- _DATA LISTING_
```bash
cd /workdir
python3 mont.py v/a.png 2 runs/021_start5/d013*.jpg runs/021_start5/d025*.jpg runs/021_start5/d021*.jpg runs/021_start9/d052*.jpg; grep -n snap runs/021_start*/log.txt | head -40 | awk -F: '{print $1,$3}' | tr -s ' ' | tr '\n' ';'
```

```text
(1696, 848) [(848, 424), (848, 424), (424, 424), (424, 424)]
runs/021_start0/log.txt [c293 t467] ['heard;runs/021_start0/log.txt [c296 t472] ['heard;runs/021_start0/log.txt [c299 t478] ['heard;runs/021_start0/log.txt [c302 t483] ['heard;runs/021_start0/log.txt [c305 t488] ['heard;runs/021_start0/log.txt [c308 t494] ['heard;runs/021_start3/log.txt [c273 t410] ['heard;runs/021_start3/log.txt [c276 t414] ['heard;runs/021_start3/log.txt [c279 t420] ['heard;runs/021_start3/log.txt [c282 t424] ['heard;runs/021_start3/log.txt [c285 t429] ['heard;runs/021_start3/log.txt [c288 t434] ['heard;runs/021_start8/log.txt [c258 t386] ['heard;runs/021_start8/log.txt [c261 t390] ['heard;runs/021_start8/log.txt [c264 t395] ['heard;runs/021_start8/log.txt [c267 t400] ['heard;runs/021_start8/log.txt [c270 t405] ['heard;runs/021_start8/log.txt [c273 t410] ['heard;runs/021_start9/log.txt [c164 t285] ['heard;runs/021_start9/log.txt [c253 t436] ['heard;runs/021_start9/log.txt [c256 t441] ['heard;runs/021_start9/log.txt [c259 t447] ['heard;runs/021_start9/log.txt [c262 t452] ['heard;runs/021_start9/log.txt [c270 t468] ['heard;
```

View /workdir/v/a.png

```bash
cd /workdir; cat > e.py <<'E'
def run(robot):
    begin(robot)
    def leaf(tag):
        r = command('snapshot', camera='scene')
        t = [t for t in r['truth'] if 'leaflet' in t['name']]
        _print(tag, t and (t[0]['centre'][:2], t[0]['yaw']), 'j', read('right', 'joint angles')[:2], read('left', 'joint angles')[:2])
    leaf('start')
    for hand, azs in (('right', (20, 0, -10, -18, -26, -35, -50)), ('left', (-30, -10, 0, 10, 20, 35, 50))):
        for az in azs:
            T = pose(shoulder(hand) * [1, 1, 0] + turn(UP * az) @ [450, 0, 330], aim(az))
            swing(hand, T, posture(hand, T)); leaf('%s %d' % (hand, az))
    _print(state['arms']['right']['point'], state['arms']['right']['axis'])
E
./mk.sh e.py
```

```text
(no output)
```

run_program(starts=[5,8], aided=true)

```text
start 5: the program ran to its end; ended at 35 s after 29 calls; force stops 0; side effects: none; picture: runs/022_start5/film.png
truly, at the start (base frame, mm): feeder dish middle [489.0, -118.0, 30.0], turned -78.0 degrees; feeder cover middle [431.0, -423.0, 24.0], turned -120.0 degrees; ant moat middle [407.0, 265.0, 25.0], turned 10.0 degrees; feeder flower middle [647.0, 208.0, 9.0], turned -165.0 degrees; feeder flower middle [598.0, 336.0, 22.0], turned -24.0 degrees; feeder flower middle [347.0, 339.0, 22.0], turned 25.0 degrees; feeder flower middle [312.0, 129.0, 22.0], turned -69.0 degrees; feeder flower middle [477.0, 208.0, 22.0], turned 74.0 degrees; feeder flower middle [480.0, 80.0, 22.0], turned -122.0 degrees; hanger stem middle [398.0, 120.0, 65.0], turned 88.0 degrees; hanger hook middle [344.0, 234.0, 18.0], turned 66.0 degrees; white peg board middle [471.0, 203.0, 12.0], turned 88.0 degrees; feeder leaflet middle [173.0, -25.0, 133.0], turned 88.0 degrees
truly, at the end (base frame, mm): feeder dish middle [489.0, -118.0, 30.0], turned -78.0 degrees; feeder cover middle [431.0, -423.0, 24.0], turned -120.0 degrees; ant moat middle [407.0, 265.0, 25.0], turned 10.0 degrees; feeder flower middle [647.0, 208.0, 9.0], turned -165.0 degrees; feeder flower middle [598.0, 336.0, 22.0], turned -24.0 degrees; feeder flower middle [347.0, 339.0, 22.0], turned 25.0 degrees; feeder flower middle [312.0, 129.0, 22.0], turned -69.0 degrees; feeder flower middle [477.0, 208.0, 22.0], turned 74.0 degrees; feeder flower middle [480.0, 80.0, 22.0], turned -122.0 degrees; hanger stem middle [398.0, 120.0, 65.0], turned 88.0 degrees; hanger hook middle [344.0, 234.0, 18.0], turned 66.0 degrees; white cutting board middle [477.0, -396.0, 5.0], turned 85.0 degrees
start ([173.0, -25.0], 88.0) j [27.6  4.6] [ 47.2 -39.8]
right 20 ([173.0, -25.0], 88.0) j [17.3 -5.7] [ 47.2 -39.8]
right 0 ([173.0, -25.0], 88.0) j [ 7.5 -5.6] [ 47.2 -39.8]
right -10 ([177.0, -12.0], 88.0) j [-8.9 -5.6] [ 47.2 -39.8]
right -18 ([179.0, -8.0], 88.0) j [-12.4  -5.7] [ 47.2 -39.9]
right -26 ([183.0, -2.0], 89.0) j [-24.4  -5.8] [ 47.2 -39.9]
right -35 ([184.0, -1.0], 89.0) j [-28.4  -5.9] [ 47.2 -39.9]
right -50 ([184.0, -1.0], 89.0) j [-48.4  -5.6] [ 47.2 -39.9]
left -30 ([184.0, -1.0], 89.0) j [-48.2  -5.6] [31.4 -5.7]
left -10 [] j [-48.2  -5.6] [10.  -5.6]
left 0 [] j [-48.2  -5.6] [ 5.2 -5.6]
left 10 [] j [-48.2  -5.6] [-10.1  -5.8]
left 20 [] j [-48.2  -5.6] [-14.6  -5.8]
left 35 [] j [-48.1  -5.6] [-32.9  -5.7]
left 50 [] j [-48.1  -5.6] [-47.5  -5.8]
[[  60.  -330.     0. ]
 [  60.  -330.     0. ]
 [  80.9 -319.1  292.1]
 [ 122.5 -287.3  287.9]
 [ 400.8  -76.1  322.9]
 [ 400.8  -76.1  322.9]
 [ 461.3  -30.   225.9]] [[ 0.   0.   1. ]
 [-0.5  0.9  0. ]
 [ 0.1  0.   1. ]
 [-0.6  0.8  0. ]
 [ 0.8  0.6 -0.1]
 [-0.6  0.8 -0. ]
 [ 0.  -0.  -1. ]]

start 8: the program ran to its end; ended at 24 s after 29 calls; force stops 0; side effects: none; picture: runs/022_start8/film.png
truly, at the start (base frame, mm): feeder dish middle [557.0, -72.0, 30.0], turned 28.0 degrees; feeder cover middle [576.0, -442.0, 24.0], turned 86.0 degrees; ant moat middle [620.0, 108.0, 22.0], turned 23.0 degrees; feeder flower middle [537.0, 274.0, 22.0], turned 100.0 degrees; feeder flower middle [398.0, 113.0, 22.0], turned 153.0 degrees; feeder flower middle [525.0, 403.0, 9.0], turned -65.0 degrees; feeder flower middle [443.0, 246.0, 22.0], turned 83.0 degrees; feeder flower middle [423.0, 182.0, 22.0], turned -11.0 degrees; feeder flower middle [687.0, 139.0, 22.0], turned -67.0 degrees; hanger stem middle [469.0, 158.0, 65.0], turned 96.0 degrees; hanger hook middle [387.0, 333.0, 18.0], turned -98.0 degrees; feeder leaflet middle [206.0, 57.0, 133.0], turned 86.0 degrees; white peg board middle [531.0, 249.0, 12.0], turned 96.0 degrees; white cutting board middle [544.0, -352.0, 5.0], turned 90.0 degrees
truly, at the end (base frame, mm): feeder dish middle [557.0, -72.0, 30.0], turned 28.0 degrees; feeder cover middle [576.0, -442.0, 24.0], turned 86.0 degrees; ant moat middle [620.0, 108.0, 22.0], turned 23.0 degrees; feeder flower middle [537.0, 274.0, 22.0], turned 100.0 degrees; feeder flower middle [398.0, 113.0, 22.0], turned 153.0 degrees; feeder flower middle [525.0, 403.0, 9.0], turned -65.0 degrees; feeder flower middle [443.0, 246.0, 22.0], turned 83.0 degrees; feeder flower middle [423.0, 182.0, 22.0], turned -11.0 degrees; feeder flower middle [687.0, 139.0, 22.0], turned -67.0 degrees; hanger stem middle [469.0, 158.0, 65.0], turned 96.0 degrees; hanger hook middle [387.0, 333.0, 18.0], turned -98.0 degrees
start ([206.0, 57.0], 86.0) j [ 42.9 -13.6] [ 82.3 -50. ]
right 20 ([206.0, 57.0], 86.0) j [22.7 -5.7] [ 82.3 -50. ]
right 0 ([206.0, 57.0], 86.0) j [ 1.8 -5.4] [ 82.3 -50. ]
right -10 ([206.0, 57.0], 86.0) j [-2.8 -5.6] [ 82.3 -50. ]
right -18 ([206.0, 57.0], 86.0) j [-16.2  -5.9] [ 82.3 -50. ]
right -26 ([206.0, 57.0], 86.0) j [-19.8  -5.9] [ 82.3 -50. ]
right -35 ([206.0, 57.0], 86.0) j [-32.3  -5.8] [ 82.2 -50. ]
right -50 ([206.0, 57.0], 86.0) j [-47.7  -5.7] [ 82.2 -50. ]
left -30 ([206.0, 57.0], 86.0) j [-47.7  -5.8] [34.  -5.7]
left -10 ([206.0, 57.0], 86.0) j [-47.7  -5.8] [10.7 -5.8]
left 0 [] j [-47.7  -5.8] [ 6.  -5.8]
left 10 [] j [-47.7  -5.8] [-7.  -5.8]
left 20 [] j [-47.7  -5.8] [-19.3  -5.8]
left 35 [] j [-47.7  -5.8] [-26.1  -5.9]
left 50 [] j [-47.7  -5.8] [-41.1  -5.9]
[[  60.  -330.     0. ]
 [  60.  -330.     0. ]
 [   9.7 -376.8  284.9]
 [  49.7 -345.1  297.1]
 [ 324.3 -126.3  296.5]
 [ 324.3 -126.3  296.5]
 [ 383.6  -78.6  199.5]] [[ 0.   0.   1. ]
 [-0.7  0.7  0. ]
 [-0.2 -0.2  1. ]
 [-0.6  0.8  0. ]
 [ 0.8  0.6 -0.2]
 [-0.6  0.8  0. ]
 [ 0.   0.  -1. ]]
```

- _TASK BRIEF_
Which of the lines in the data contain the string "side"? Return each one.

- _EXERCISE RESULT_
start 5: the program ran to its end; ended at 35 s after 29 calls; force stops 0; side effects: none; picture: runs/022_start5/film.png
start 8: the program ran to its end; ended at 24 s after 29 calls; force stops 0; side effects: none; picture: runs/022_start8/film.png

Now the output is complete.